Second update (below): White House spokesperson calls King’s comments ‘unfortunate’

Rep. Steve King (R-IA) appears to be sticking to his allegation that most young immigrants who fall under the terms of the DREAM Act are secretly drug mules instead of hard-working youths brought to the U.S. as children by their undocumented parents.

King’s initial comments were published last week by the conservative blog Newsmax, drawing a sharp response from Republican leadership currently engaged in trying to woo Latino voters.

“Some of them are valedictorians — and their parents brought them in,” King told Newsmax. “It wasn’t their fault. It’s true in some cases, but they aren’t all valedictorians. They weren’t all brought in by their parents. For everyone who’s a valedictorian, there’s another 100 out there that weigh 130 pounds and they’ve got calves the size of cantaloupes because they’re hauling 75 pounds of marijuana across the desert.”

The notoriously anti-immigrant congressman was asked to explain his remarks on an Iowa radio show Tuesday night, telling Radio Iowa host O. Kay Henderson: “I don’t disagree that there are DREAMers that are valedictorians, but [immigration reform] also would legalize those that are smuggling drugs into the United States.”

King added that his description of thick-calved immigrant drug mules was taken directly from his own experiences with members of the U.S. Border Patrol. “It’s not something that I’m making up,” he insisted. “This is real.”

King continued: “We have people that are mules, that are drug mules, that are hauling drugs across the border and you can tell by their physical characteristics what they’ve been doing for months, going through the desert with 75 pounds of drugs on their back and if those who advocate for the DREAM Act, if they choose to characterize this about valedictorians, I gave them a different image that we need to be thinking about because we just simply can’t be passing legislation looking only at one component of what would be millions of people.”

Unfortunately for King, it’s not the first time the Iowa Republican got his party in hot water with Latinos. Just earlier this week King found himself on the hot seat in front of a reporter for the Spanish-language network Univision, who asked why he compared immigrants to dogs during a town hall meeting last May.

King denied that he ever said such a thing, then said it was supposed to be a compliment, before urging the reporter to watch the video of his speech. “Look at the original source,” he insisted. “That didn’t happen.”

“People write things on the Internet all the time,” King continued. “But did you watch the video, the full video? That speech was about celebrating legal immigration.”

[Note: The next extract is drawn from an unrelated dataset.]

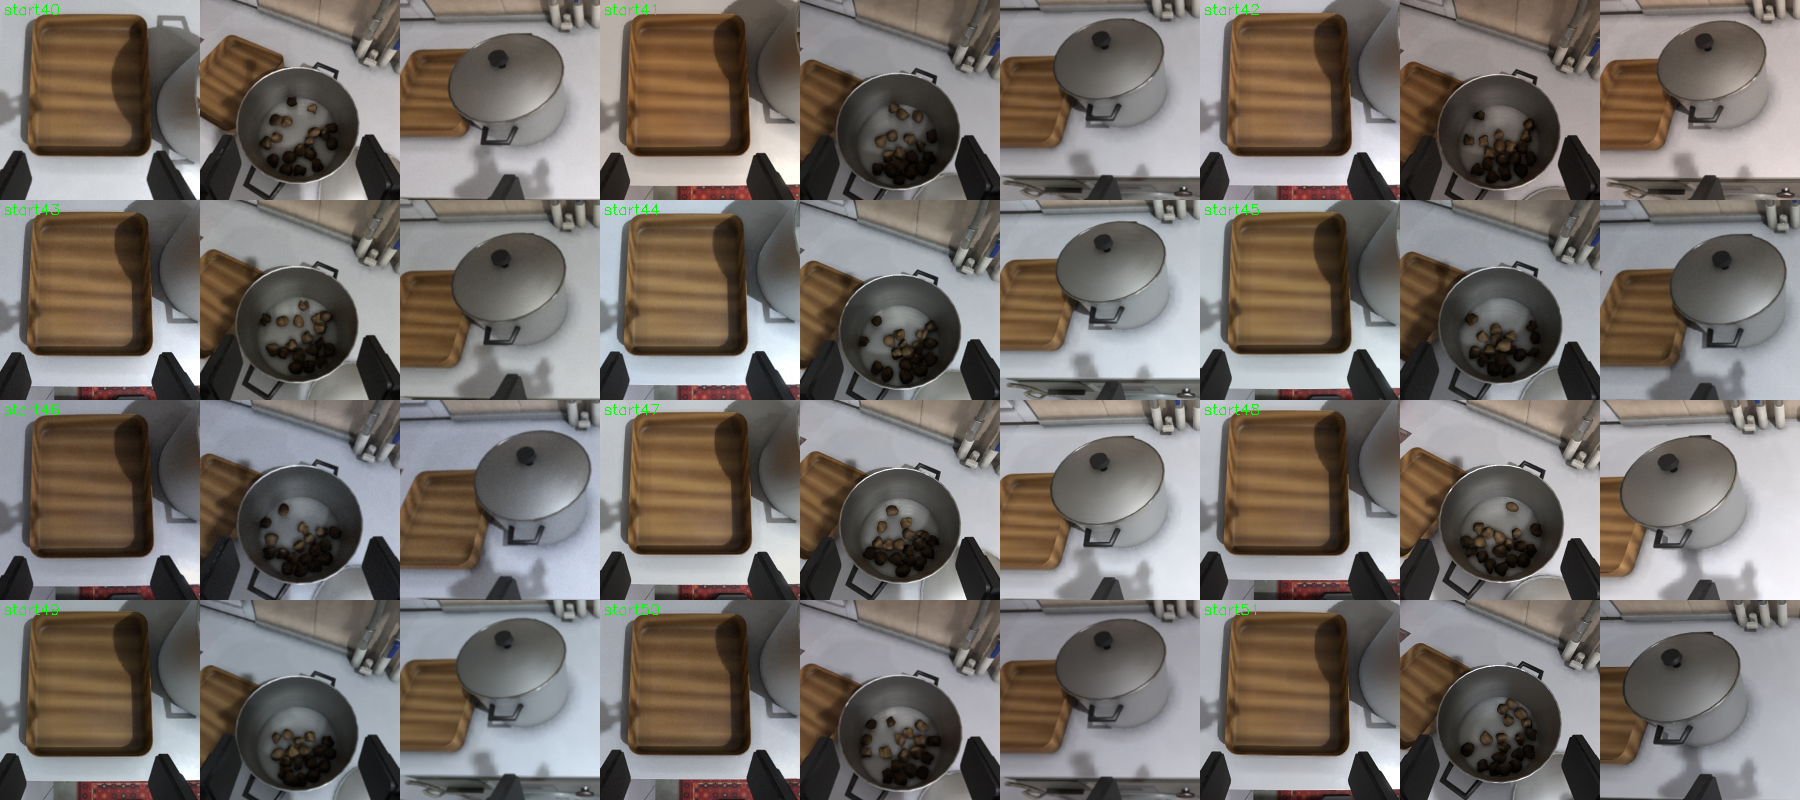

Update: Idaho Republican shames the media for reporting on King’s comments

Speaking to reporters on Capitol Hilll, Rep. Raúl Labrador (R-ID) condemned King’s comments and shamed the press for reporting on them, according to quotes published by Talking Points Memo.

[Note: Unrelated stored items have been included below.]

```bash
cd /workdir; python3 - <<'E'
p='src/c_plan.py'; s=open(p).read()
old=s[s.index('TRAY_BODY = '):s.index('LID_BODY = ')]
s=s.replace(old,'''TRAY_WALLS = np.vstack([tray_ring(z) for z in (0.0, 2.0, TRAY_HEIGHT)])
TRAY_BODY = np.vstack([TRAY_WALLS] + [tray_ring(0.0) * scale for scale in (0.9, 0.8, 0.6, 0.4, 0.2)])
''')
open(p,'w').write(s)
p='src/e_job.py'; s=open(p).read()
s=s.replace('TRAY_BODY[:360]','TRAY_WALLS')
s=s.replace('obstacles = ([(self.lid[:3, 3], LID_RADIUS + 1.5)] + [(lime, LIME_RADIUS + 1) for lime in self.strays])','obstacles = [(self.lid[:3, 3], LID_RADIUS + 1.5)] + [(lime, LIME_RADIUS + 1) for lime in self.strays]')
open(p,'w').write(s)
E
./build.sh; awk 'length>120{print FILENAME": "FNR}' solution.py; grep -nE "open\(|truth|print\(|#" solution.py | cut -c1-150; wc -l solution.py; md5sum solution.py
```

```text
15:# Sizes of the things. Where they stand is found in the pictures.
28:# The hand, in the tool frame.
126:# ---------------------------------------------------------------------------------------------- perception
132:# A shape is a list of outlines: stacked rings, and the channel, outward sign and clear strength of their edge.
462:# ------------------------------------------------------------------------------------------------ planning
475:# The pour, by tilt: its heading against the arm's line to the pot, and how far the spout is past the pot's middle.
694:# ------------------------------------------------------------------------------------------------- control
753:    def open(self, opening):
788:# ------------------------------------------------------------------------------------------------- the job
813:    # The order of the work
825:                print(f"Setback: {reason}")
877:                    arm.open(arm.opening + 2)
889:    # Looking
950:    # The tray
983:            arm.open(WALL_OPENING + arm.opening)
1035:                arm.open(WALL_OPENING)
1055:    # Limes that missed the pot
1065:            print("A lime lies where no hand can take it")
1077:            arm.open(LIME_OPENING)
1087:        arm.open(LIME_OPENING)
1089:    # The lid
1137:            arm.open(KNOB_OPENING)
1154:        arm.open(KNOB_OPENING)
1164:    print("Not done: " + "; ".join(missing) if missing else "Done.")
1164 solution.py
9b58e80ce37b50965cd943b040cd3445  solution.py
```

“All you guys can do is fan the flames of one person making a reprehensible and irresponsible comment,” Labrador said. “So I think, shame on you. Shame on the media for only concentrating on that aspect of it. … I get tired of journalism where all you try to tell us is what one person does or says.”

Second update: White House spokesperson calls King’s comments ‘unfortunate’

White House spokesperson Jay Carney told The Associated Press on Wednesday that King’s comments about undocumented immigrants were “unfortunate,” and suggested that he’s not doing much to help his party with Latinos.

Carney’s remarks followed senior Obama adviser Dan Pfeiffer, who wrote on Twitter: “Every member of the GOP should condemn Rep King for comparing the Dreamers to drug mules, they represent what is great about this country.”

(H/T: Politico)

Stephen C. Webster
Stephen C. Webster
Stephen C. Webster is the senior editor of Raw Story, and is based out of Austin, Texas. He previously worked as the associate editor of The Lone Star Iconoclast in Crawford, Texas, where he covered state politics and the peace movement’s resurgence at the start of the Iraq war. Webster has also contributed to publications such as True/Slant, Austin Monthly, The Dallas Business Journal, The Dallas Morning News, Fort Worth Weekly, The News Connection and others. Follow him on Twitter at @StephenCWebster.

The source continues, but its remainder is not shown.